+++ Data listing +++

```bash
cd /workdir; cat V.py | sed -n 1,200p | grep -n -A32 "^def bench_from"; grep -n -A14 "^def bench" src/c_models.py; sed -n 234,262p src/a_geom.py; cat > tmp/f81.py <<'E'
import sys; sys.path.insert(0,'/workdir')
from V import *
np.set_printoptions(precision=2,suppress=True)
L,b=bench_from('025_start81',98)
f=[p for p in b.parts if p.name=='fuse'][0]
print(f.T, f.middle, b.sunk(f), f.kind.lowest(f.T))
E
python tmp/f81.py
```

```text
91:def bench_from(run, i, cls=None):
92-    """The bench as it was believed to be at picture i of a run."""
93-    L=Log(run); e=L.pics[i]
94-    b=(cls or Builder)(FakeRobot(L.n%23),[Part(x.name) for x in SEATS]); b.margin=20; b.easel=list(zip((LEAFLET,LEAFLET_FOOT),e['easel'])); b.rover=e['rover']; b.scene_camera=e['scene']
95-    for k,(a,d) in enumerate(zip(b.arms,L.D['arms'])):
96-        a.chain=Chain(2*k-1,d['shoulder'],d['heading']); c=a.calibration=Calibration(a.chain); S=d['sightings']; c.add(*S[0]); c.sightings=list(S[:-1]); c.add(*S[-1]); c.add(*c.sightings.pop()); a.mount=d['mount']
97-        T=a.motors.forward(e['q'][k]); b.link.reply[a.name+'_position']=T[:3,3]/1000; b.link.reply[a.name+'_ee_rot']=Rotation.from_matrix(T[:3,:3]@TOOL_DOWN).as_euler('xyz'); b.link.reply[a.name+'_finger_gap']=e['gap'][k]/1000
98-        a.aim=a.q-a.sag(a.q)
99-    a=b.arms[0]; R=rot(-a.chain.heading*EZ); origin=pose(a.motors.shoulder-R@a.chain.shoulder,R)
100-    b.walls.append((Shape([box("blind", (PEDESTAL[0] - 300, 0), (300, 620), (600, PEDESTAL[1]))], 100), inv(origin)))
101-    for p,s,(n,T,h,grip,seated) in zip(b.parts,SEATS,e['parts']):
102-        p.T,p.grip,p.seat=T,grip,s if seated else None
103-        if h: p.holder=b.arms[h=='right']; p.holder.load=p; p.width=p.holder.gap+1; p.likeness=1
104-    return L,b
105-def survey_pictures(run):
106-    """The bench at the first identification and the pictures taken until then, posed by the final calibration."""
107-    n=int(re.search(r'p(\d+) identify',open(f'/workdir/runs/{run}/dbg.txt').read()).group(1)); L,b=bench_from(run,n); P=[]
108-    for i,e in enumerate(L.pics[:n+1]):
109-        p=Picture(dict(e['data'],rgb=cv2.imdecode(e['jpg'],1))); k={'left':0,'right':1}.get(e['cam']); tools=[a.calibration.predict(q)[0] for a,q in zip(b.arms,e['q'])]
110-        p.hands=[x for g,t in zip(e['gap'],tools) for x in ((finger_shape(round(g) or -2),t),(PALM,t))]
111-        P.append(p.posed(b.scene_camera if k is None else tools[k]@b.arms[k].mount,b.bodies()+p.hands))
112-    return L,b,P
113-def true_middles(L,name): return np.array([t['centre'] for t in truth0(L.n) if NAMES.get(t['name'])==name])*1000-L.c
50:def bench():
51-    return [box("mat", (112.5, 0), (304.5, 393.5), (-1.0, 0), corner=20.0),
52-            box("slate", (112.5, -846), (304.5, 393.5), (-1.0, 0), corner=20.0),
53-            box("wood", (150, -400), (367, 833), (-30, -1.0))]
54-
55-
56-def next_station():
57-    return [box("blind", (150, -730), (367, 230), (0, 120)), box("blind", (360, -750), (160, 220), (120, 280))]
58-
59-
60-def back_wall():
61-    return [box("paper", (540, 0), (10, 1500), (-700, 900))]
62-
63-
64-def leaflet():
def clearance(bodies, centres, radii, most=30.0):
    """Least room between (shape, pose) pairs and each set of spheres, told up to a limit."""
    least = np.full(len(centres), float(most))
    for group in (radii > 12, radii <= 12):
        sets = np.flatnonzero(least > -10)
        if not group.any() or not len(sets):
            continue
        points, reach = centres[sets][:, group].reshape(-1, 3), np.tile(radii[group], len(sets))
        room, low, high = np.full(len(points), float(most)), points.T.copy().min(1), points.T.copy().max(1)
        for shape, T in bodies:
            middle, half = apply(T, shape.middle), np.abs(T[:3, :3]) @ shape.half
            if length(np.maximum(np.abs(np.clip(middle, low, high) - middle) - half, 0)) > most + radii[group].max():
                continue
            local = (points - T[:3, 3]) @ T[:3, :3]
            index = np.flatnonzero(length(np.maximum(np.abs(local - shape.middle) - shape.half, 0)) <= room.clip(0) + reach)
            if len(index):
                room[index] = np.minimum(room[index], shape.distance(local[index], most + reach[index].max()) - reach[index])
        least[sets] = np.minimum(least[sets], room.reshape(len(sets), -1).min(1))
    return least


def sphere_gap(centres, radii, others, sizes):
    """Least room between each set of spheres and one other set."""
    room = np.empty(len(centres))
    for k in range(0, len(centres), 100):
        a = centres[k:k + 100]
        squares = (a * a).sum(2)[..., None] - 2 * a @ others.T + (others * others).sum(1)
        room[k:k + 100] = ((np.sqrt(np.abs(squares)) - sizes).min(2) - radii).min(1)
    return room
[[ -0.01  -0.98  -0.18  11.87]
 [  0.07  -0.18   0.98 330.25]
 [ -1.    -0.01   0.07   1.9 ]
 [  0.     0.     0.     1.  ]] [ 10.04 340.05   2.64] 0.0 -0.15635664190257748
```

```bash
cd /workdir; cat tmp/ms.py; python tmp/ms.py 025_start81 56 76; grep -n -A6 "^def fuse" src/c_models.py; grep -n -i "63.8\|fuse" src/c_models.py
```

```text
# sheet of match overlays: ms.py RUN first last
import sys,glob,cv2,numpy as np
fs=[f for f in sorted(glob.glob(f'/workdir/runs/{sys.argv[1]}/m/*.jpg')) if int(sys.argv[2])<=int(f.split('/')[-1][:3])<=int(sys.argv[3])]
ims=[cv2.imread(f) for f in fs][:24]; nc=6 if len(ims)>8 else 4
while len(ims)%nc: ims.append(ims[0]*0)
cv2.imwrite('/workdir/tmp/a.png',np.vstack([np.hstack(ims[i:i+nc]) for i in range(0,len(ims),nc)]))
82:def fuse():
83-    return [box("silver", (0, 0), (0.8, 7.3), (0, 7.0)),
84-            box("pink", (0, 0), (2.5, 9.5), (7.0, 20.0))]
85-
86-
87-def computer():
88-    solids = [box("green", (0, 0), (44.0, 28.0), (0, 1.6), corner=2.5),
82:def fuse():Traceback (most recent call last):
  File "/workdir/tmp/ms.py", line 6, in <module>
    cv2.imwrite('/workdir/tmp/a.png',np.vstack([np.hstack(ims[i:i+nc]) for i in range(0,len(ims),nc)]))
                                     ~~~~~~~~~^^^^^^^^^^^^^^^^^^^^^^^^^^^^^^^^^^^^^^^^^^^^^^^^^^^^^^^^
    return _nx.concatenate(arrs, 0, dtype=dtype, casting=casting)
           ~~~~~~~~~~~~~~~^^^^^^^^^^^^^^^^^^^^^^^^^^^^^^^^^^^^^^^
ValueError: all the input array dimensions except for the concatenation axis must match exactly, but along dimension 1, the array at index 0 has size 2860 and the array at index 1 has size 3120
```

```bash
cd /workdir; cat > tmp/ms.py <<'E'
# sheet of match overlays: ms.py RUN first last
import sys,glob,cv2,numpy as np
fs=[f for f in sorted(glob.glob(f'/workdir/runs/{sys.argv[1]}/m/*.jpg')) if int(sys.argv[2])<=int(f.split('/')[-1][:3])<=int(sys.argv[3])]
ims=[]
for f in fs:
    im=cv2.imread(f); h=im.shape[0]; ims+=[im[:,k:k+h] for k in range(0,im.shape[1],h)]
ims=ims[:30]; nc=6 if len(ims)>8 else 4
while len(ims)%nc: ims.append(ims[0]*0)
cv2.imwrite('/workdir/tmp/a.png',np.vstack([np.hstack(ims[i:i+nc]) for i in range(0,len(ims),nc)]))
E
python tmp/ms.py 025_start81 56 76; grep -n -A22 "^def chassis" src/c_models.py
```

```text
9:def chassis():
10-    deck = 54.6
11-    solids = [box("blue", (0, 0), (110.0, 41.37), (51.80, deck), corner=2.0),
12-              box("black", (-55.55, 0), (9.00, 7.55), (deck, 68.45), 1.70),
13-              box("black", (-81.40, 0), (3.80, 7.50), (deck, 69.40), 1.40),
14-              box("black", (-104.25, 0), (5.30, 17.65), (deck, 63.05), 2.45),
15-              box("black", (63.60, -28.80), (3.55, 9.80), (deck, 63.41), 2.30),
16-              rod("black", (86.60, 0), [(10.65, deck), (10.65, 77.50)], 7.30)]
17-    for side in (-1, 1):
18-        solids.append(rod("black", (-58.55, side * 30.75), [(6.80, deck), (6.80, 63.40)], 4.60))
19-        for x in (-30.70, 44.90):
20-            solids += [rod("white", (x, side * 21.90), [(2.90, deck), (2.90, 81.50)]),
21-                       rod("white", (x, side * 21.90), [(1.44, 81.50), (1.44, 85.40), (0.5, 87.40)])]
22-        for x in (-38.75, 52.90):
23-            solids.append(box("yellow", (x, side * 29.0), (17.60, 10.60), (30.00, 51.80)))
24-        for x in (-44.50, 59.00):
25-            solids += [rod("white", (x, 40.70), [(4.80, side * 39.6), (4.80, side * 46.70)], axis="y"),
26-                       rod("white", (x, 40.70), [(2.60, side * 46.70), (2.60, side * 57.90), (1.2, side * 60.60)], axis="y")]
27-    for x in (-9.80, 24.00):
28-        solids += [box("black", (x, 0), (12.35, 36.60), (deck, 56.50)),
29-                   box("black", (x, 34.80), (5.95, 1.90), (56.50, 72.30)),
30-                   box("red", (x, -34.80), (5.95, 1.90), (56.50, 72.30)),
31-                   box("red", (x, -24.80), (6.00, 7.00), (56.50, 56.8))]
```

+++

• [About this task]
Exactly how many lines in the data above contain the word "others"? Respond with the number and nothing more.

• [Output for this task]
2